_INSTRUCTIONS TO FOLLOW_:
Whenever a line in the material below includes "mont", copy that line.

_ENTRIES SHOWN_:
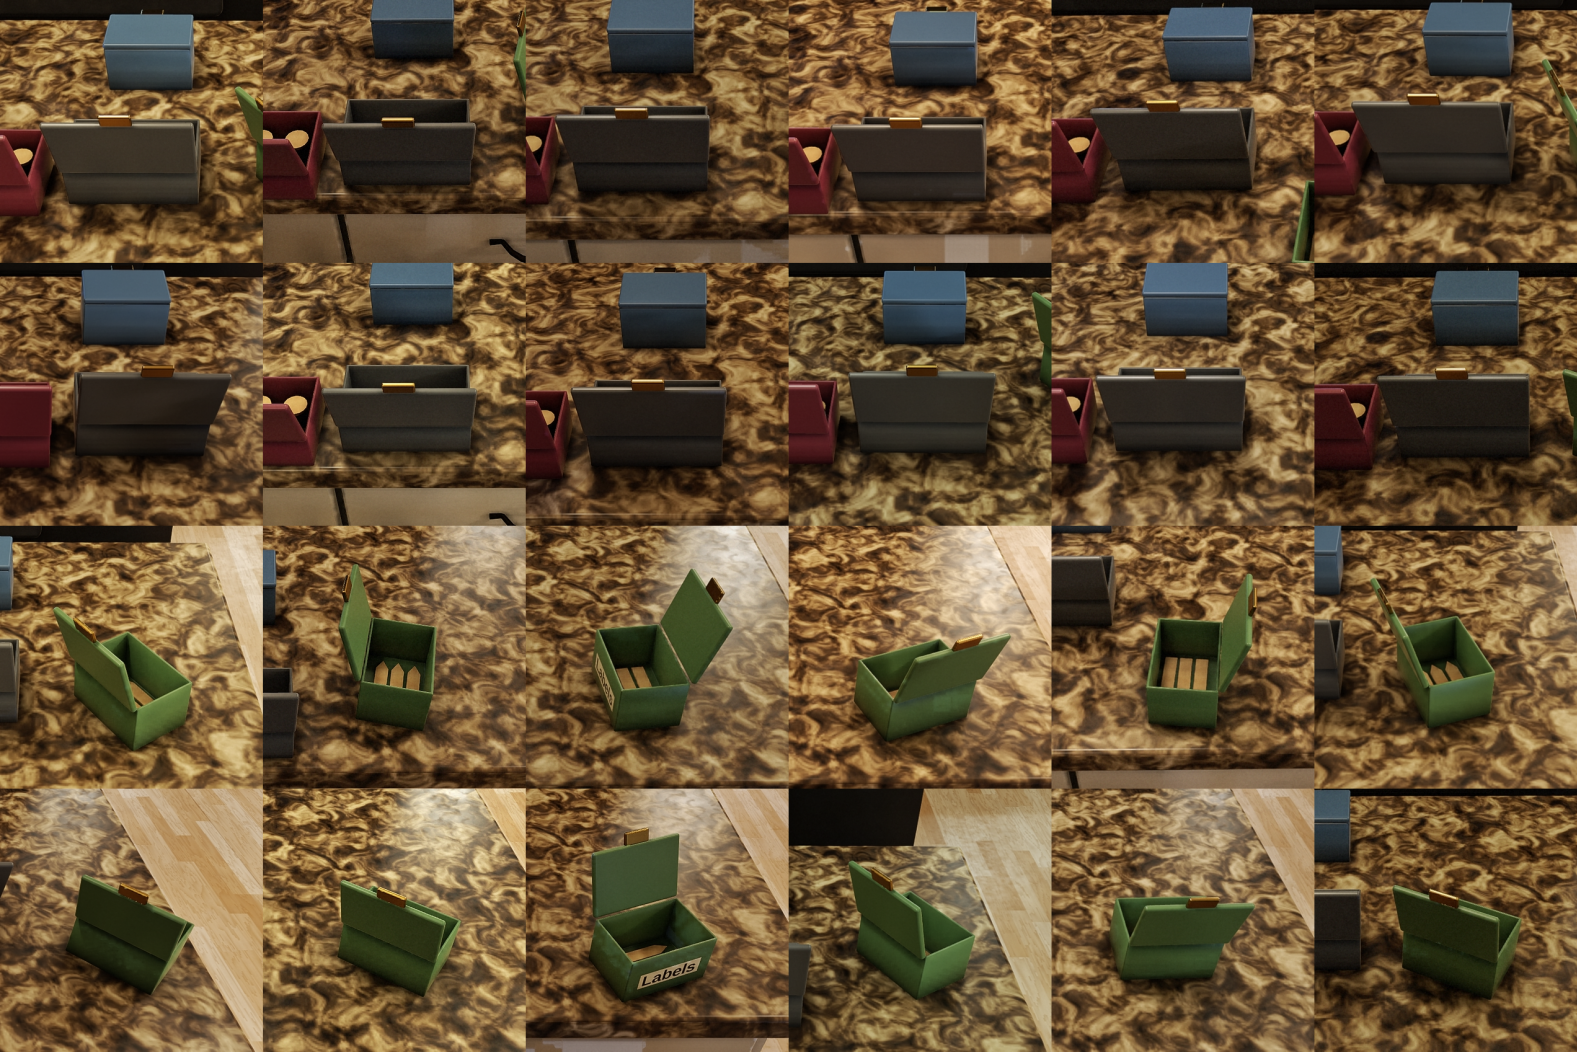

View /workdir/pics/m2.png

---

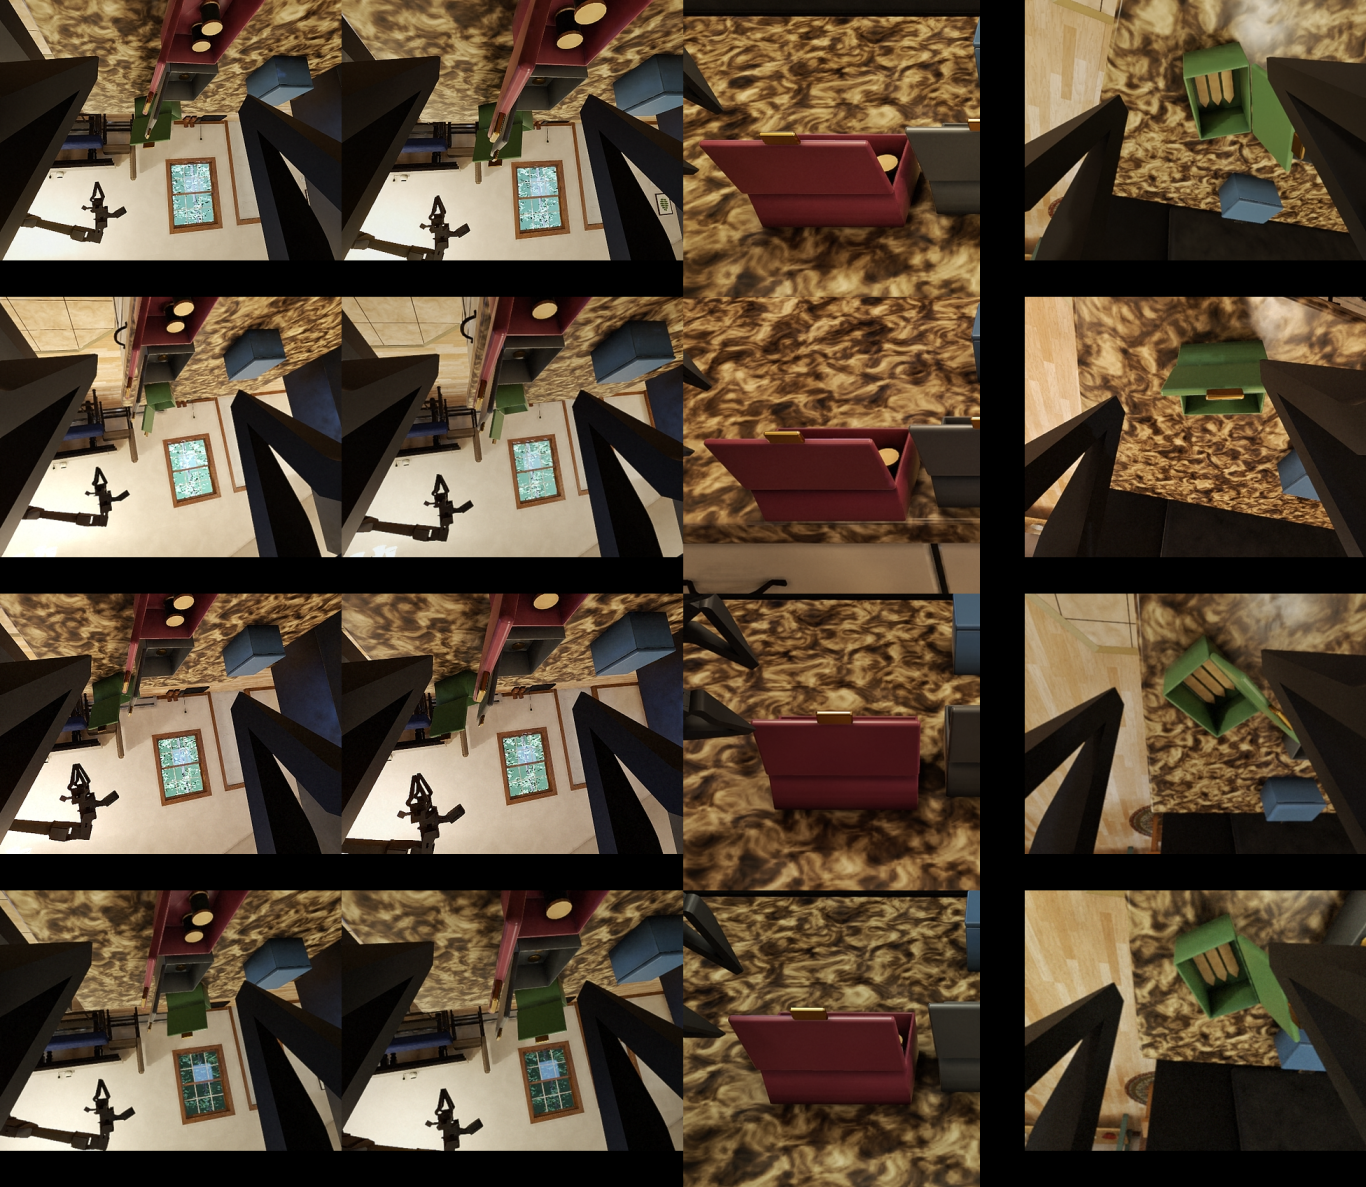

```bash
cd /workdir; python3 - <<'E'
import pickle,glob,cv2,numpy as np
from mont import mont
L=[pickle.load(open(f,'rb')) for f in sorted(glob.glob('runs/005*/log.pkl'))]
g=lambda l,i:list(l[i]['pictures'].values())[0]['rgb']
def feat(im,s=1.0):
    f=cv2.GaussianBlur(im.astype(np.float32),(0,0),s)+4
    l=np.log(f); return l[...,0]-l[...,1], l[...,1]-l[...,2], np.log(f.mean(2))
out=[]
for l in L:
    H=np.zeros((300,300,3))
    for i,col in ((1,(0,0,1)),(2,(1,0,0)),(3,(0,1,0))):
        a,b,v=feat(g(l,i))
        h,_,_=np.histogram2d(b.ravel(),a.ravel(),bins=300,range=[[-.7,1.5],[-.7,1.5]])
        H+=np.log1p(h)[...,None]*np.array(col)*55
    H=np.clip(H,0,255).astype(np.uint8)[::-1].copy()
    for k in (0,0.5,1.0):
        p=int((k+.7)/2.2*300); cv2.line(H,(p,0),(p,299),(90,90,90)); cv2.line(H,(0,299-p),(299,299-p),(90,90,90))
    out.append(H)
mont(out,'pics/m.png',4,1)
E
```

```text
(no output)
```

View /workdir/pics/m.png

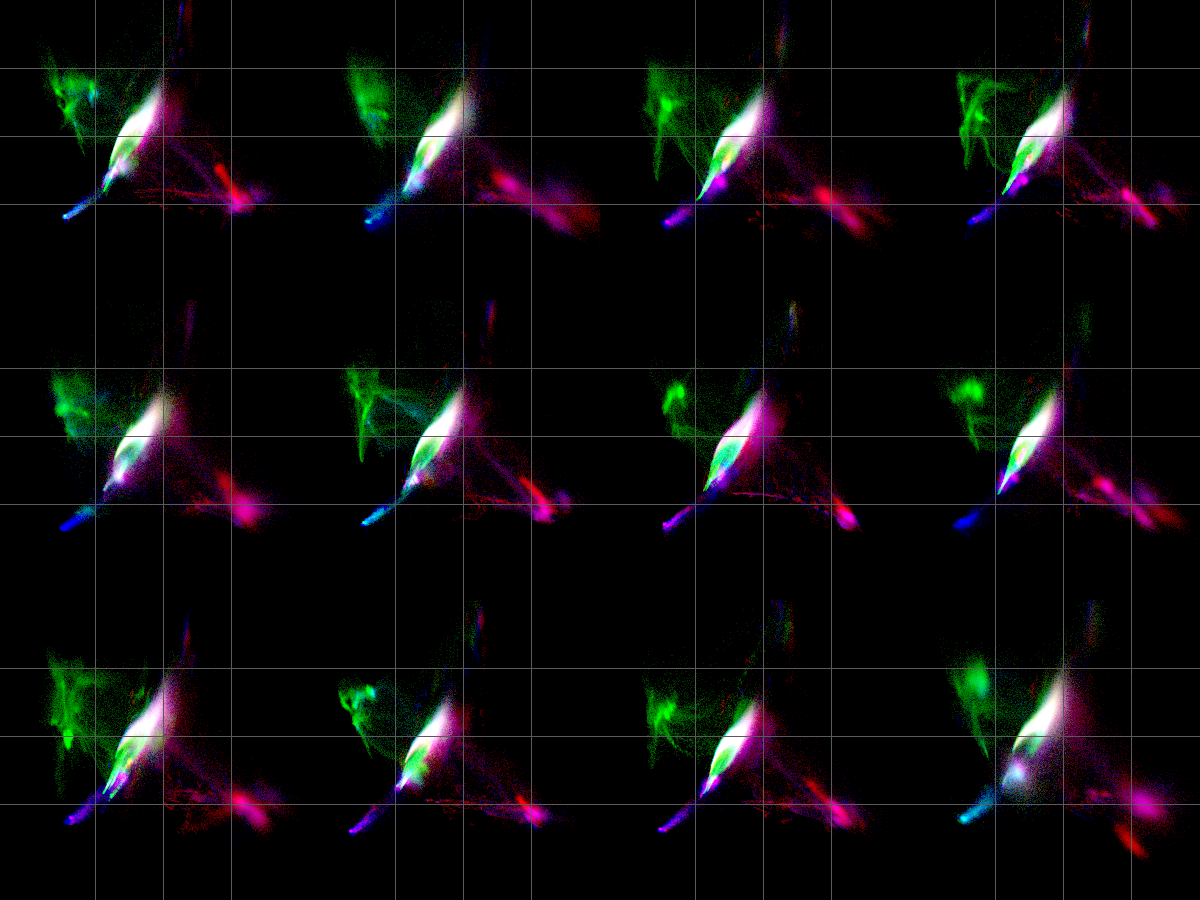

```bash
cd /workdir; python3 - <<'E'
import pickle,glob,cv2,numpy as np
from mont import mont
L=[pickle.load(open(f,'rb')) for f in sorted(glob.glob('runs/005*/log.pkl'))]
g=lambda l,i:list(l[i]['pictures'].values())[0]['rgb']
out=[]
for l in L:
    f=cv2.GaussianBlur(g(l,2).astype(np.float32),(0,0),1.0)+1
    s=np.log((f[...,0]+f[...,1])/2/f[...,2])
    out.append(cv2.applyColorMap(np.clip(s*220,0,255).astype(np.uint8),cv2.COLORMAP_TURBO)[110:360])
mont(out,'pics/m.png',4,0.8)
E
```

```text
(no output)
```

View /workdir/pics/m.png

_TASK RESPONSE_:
from mont import mont
mont(out,'pics/m.png',4,1)
from mont import mont
mont(out,'pics/m.png',4,0.8)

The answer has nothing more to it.